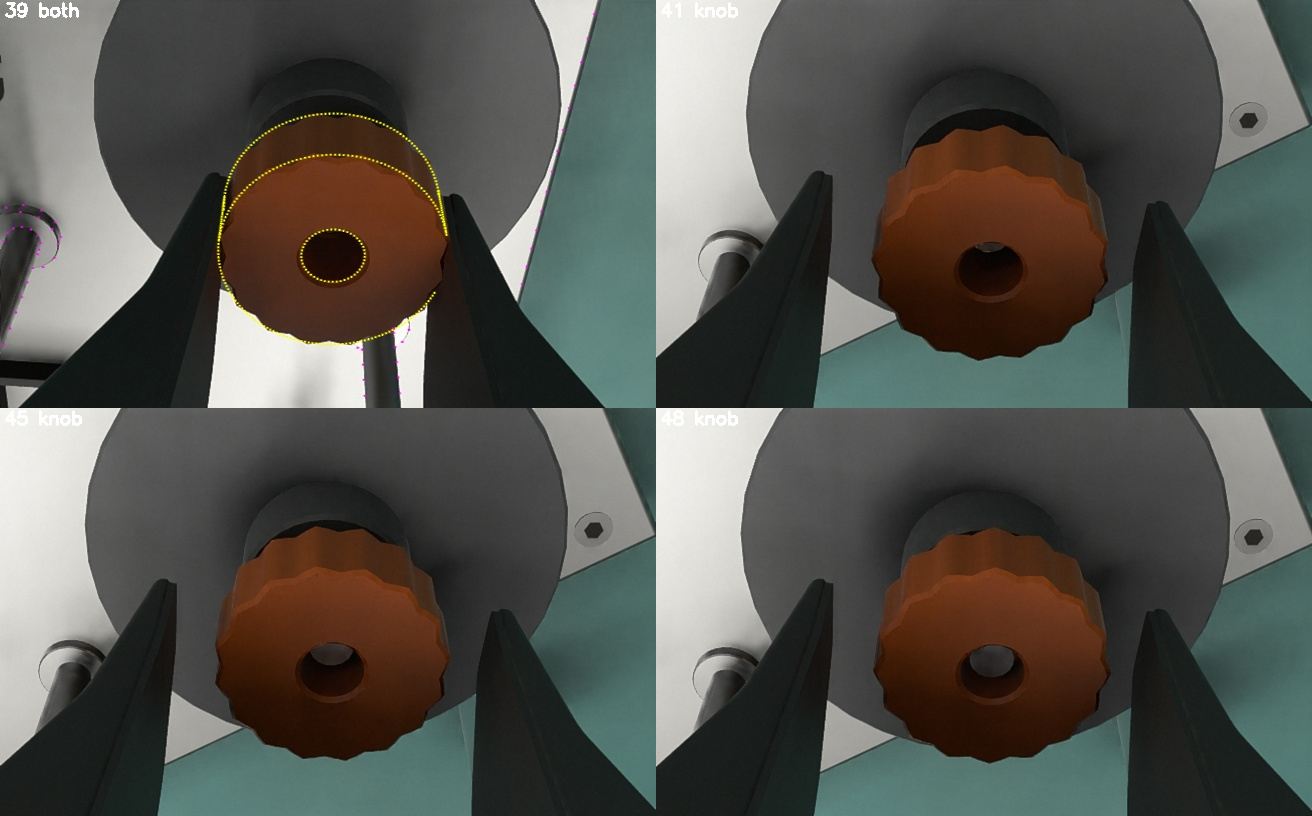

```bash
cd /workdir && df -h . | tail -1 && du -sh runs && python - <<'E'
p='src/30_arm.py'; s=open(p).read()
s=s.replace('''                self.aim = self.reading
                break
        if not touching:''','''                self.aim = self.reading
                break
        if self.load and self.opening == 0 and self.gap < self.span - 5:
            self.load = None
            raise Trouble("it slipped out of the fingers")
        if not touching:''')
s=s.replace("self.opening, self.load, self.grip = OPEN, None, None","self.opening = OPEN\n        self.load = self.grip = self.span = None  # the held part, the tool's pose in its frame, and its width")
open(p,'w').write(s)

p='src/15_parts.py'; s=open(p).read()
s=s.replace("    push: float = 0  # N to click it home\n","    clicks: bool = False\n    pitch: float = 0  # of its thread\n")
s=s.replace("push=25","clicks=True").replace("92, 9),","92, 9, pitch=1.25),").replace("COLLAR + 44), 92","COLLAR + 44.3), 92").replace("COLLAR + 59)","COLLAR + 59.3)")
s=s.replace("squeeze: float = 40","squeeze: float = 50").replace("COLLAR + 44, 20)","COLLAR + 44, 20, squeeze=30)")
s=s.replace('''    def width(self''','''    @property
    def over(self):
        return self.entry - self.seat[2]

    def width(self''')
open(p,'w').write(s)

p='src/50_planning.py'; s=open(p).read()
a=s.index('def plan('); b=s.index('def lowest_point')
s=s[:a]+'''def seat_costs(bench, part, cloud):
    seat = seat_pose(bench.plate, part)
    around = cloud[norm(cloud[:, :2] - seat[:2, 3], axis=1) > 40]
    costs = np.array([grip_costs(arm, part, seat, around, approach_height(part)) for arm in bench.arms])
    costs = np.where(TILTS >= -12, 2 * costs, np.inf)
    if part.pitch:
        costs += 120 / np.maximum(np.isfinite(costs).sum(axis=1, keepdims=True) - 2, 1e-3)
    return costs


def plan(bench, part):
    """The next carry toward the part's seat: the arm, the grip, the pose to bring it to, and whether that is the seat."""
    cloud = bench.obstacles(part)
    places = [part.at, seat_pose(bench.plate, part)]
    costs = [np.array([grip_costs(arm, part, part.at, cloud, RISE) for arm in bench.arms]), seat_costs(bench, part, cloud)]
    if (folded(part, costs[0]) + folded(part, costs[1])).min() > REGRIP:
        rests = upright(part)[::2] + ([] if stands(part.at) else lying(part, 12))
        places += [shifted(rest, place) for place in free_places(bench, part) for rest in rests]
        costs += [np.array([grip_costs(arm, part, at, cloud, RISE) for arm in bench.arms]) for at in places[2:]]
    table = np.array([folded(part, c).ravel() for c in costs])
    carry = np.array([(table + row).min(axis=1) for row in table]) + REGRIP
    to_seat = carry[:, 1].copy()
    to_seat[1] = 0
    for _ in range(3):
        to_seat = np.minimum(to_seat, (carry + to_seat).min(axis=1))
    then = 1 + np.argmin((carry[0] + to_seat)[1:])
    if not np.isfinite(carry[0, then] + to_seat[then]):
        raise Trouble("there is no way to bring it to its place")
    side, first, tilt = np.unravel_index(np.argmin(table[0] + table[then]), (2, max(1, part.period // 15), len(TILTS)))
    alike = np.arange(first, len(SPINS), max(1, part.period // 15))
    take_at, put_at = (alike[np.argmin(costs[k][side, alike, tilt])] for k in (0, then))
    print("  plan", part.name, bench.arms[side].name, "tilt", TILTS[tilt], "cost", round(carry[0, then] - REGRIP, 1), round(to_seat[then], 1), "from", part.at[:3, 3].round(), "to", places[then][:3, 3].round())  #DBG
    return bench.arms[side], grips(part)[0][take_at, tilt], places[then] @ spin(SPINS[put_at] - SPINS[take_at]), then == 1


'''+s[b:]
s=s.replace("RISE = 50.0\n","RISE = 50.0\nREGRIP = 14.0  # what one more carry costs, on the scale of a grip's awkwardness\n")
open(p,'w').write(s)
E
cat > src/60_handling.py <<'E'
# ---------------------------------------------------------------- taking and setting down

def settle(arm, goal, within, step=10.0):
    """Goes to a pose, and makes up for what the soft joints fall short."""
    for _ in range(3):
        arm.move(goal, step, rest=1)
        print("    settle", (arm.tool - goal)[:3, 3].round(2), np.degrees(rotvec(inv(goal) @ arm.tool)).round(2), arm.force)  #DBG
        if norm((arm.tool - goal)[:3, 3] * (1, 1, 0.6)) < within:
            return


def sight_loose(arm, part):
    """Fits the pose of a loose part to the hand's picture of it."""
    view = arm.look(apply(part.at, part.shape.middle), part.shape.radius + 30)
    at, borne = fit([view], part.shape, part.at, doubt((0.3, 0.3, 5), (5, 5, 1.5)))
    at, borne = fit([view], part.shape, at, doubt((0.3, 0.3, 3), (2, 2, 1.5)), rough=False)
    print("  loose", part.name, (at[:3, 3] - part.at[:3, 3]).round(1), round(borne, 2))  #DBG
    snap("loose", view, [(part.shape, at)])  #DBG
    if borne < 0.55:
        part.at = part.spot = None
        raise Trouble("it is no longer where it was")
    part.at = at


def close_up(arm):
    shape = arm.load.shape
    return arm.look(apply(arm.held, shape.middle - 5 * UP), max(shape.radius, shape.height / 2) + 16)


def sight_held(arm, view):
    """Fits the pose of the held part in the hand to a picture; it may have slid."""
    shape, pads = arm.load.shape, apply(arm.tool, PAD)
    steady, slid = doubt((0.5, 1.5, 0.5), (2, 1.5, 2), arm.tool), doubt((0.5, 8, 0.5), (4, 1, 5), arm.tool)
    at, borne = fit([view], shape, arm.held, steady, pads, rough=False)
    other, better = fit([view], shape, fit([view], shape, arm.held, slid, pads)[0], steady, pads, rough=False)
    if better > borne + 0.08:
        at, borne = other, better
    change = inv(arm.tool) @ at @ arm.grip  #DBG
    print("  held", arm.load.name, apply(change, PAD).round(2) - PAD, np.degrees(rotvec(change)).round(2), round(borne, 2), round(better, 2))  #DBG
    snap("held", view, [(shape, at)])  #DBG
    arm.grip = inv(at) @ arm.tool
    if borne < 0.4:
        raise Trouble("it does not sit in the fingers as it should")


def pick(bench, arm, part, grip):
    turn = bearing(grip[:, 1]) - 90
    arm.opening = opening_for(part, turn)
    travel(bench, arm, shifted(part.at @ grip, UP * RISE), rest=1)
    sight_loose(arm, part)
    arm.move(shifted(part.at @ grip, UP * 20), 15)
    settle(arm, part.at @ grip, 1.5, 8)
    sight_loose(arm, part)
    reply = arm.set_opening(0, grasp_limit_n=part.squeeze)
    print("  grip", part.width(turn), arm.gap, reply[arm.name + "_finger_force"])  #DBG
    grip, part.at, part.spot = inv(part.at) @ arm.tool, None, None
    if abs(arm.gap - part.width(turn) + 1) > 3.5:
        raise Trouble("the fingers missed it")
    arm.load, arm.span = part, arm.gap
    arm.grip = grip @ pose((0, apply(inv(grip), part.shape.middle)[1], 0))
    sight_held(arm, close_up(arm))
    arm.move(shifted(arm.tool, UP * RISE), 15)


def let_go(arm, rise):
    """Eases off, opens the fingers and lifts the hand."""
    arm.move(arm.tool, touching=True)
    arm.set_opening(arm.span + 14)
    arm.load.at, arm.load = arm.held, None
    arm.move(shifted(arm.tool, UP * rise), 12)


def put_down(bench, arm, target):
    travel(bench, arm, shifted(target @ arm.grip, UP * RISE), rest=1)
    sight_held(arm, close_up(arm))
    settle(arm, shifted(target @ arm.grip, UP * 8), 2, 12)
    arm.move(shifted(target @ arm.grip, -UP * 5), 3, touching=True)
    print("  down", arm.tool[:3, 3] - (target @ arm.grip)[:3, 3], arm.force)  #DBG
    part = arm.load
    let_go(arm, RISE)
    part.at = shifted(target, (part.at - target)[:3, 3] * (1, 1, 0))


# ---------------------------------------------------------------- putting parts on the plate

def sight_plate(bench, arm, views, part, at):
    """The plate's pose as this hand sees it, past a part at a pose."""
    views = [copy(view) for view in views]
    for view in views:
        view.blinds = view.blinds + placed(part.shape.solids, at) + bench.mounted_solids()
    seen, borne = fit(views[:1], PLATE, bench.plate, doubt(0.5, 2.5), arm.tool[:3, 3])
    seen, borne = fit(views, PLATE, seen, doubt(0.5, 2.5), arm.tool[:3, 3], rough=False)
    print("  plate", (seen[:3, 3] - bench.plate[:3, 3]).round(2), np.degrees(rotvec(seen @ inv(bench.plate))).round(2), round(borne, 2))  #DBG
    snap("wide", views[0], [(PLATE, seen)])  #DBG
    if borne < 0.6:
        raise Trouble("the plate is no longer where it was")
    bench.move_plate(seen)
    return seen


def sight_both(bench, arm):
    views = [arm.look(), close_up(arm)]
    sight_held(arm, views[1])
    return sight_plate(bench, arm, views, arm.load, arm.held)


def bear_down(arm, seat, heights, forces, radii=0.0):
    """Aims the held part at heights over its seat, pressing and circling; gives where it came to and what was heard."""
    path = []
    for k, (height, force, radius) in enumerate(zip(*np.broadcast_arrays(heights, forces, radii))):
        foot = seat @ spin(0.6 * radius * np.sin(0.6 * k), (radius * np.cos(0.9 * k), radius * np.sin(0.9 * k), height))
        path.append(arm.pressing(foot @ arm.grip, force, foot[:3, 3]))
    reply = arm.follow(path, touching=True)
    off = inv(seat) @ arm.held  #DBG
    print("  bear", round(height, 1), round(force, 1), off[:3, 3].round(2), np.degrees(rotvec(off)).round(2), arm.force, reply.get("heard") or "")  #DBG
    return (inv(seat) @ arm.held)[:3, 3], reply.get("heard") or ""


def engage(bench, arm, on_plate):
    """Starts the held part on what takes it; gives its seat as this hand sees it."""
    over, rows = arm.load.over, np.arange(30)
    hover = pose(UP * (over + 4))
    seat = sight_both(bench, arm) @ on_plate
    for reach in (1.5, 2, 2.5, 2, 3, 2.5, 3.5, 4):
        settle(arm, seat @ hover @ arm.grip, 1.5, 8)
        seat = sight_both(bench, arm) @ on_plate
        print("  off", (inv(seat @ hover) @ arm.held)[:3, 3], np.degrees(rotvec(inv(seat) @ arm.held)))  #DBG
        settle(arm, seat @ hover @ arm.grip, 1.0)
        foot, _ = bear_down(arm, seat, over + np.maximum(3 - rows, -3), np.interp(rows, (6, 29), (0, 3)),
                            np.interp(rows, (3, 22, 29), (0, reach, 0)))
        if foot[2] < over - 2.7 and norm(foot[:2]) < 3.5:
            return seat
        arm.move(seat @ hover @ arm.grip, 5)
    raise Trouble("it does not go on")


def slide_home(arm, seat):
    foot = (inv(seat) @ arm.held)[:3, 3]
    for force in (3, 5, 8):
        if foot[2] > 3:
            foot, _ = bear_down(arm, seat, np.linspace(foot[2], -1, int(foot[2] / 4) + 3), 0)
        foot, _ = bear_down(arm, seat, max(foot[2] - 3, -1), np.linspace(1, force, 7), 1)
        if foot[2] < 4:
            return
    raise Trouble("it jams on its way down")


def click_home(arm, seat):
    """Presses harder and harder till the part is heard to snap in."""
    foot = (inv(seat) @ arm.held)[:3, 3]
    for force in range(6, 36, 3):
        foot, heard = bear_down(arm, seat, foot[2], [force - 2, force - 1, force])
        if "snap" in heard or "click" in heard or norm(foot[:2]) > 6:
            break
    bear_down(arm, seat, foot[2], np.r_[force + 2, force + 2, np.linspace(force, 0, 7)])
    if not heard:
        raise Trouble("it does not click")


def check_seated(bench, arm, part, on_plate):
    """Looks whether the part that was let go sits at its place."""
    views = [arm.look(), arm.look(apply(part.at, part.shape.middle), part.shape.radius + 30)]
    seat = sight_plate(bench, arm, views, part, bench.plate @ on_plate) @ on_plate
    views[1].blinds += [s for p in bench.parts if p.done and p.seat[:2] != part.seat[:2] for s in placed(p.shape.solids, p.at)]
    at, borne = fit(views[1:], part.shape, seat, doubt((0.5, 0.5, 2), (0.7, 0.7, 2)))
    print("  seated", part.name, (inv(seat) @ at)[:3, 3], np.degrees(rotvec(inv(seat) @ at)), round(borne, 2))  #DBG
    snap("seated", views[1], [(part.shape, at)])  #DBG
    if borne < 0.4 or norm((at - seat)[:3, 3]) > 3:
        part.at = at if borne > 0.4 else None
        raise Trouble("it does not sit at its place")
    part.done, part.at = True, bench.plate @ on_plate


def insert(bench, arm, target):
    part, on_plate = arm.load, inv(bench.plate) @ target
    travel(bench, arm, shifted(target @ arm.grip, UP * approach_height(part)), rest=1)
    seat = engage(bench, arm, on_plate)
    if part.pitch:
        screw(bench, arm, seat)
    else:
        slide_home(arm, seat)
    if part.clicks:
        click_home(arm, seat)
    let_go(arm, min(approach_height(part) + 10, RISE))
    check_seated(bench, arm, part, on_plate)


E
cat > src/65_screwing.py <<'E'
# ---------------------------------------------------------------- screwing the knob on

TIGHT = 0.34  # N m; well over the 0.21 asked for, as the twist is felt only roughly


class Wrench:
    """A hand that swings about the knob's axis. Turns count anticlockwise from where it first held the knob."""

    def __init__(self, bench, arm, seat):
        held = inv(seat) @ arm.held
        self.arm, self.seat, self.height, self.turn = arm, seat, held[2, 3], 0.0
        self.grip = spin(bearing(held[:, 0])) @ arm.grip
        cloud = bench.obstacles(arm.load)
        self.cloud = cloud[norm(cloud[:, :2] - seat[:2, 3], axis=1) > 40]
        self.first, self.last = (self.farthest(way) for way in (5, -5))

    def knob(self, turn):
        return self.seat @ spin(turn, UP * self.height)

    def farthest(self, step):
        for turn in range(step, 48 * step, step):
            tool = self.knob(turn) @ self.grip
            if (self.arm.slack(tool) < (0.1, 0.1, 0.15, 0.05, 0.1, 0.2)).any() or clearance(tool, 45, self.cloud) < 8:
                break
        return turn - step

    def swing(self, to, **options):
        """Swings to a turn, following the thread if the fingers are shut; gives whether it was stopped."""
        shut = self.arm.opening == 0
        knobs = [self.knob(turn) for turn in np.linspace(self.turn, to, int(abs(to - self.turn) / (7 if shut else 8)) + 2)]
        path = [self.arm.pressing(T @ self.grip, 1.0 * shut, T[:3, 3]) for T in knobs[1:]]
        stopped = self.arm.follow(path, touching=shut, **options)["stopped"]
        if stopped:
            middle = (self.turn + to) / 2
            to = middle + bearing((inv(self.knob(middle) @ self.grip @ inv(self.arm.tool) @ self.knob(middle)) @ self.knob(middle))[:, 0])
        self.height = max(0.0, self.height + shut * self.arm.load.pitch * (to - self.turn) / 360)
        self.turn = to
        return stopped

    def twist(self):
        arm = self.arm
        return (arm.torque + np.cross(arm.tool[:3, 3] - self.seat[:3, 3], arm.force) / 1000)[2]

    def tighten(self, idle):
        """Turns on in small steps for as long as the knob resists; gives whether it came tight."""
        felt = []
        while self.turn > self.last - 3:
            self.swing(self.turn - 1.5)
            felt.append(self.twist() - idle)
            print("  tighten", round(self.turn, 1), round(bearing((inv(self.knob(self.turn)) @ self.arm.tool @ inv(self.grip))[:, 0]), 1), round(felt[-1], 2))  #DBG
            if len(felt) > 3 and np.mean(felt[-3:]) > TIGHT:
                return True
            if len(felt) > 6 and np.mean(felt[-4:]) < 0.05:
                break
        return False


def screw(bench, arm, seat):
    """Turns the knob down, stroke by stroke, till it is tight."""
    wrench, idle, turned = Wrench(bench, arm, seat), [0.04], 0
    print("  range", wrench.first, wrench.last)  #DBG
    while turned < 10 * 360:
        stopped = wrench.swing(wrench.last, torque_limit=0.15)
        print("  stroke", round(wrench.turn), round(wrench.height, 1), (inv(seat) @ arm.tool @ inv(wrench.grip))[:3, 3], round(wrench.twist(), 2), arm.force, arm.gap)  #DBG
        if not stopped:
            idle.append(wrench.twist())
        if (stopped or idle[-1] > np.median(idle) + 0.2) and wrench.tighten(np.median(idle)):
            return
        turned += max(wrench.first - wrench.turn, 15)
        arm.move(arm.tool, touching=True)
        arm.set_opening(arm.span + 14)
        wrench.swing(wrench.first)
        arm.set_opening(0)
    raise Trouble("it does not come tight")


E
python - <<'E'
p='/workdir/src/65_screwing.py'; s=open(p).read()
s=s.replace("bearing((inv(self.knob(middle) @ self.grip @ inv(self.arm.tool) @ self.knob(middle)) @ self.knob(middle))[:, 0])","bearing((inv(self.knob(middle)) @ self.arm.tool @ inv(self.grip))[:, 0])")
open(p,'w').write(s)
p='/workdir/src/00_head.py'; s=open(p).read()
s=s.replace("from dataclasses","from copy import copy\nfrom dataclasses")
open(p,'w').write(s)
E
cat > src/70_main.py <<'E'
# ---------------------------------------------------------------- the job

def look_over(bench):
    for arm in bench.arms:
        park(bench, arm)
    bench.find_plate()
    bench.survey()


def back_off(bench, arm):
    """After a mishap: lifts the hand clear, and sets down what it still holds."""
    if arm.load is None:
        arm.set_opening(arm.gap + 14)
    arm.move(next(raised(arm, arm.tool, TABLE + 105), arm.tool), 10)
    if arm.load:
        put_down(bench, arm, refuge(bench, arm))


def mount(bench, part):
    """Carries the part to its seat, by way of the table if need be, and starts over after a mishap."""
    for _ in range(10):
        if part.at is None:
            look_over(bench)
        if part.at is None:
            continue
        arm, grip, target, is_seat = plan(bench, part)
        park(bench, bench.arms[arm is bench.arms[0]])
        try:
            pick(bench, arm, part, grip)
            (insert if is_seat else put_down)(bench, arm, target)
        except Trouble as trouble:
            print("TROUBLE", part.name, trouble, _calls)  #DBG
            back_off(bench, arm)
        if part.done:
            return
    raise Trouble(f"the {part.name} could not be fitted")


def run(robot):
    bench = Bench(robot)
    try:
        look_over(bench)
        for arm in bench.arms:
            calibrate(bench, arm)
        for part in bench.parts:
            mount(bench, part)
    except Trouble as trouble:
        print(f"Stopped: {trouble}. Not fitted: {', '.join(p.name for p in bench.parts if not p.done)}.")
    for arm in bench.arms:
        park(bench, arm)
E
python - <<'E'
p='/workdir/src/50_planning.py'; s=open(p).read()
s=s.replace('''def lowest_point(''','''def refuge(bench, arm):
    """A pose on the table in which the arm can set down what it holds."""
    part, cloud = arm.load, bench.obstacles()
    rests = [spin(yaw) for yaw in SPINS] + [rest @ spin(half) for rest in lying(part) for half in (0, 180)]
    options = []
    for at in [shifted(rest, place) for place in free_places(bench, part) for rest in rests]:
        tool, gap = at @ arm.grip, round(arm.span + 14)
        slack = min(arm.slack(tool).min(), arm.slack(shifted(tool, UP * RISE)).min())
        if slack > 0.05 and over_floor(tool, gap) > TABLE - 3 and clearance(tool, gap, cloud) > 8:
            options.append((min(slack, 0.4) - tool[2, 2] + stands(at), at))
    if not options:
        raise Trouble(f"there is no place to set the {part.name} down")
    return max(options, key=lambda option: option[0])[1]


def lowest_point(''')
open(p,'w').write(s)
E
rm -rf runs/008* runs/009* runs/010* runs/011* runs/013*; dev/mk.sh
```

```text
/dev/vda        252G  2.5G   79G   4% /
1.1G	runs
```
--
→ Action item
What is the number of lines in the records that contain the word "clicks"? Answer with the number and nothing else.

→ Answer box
3